I recently wrote an article entitled The Noble Collector that talked about some particular bottles that have sold for big dollars lately. These are extremely rare and desirable pieces that can take your breath away not only in the beauty of the piece but in the dollar amount paid for them. I received some emails and blogs that pointed out that not all bottles are selling for big bucks and that there is beauty in so many bottles, that a collector doesn’t have to mortgage their house to own them. In other words, a bottle doesn’t have to be valuable to be strikingly beautiful and a delight to behold.
I myself remember sitting in my room as a 14 year-old gazing at the beautiful albeit less valuable bottle collection that I had traded for or dug myself. No, they weren’t a purple Masonic or a blue Homestead Bitters but rather simple bottles that had their own special appeal. An unembossed whiskey with as much whittle as a bottle could hold, or a clear Owl Drug that was turning purple and delighted me in it’s intricate design and embossed wise old owl staring at me as it perched on my table. No, it wasn’t George Washington in his infinite wisdom or the word bitters boldly embossed across a green cabin shaped form, but rather just an owl on a clear square bottle.
As time went on and I ended up running a bottle auction, selling some pieces worth thousands of dollars and actually holding bottles I’d only seen in books. I still remember hiking into the Santa Cruz Mountains and screaming with delight at finding a green capers, a stunningly beautiful relic from the past. We’d look at every bubble, peer into the different shades of green that seemed to dance as we held it into the afternoon sunlight. In those days, we didn’t see these super valuable-one-of-a-kind sensations that catch the eye of the most advanced collector. We liked western made bottles and whiskies were our favorites although just about anything would have us drooling. We’d read the John Thomas book, Whiskey Bottles of the Old West and Bill and Betty Wilson’s Spirit Bottles of the Old West, until we’d fall asleep and dream of the different whiskey bottles and the one in a million chance of finding one. In those days just to see a common whiskey that was listed in the Thomas book was a treat. A bottle show was akin to being at the Academy Awards and our lives revolved around bottles. We were learning, studying and doing as much research as a student working on their doctorate, we just didn’t know it. To us, it was simply fun.

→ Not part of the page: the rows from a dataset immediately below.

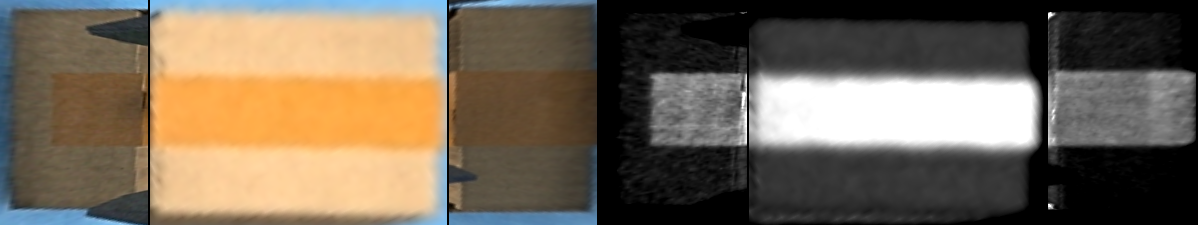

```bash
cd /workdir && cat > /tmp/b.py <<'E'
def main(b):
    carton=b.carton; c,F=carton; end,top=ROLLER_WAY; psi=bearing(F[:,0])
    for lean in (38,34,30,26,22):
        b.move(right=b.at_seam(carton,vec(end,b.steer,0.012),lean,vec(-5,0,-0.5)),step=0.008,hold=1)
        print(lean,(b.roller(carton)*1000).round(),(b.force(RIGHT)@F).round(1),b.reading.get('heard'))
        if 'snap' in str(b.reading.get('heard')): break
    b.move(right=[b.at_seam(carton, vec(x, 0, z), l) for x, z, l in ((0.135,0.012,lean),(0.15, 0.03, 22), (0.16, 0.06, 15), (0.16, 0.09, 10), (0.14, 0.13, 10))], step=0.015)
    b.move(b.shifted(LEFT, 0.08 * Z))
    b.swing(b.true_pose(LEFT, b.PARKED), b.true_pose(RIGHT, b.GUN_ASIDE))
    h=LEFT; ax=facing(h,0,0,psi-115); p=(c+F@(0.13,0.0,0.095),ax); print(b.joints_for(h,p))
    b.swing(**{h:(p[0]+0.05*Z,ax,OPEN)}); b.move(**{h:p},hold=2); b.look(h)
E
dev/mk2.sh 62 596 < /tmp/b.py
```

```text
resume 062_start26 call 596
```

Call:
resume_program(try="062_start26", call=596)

There are so many great bottles out there that can be had for the price of a six pack of soda that bottle collecting is a perfect hobby for any budget. I’ve shown some of the different bottles one can collect that can be had at a bottle show or Ebay or a yard sale for anywhere from a few bucks to a hundred. The blue Owl bottle may be more but you can also find examples with some slight damage that normally might cost $500 but are easily obtainable for pennies on the dollar. The Udolpho Wolfe’s Schnapps are a great example. We have pictures of collections of these interesting bottles on our website and so many of these schnapps’ can be snapped up for $20 to $50 bucks. Look at the Warner’s Safe Cure. I’ve always said that if that bottle were rare, like the Tippecanoe made by the same company, it would be a multi-thousand-dollar bottle. Sodas are still very affordable even in the rainbow of colors they were made in. Mineral Waters, like the early Congress Springs, they are usually very crude and always very beautiful in shades of greens and teals and they can be had for under $50 a lot of the time. You are getting an early pontiled bottle with loads of character and beauty for a song.
Unembossed bottles like early squares or fifths, my goodness, the combination of colors and different identities are limitless and affordable. What about the common railroad and cornucopia flasks just to name a few? For a couple hundred dollars you can travel back in time to the 1840’s and pick up a bottle that was hand blown and still displays a marvel of limitless imagination and creativity. To line a window sill with a myriad of different colored lesser-valued bottles is a wonder for the people who come and visit your home or office. It’s only after you’ve completed your quest to search for the common, to the scarce and then onto the rare and extremely rare that you begin to understand the incredible variety and variants of the different antique bottles out there. It’s a natural progression to eventually seek out the best. There’s nothing wrong with that, to be The Noble Collector, but collectors need to know what they can find with just a few hundred bucks and a keen eye for beauty.
So ‘tis the season, the time to reach for the sky and grab that bottle worth more than it’s weight in gold, but it’s also time to reach for the beautiful and stunning in a $20 dollar bottle. A good friend of mine who has one of the finest collections on the West Coast still treasures one of his bottles more than any. What is it? A Greer’s Washing Ammonia. The color is astounding and although it’s common, it gets his heart racing as strongly as the day he picked up his first California Clubhouse. Such is the nature of the antique bottle.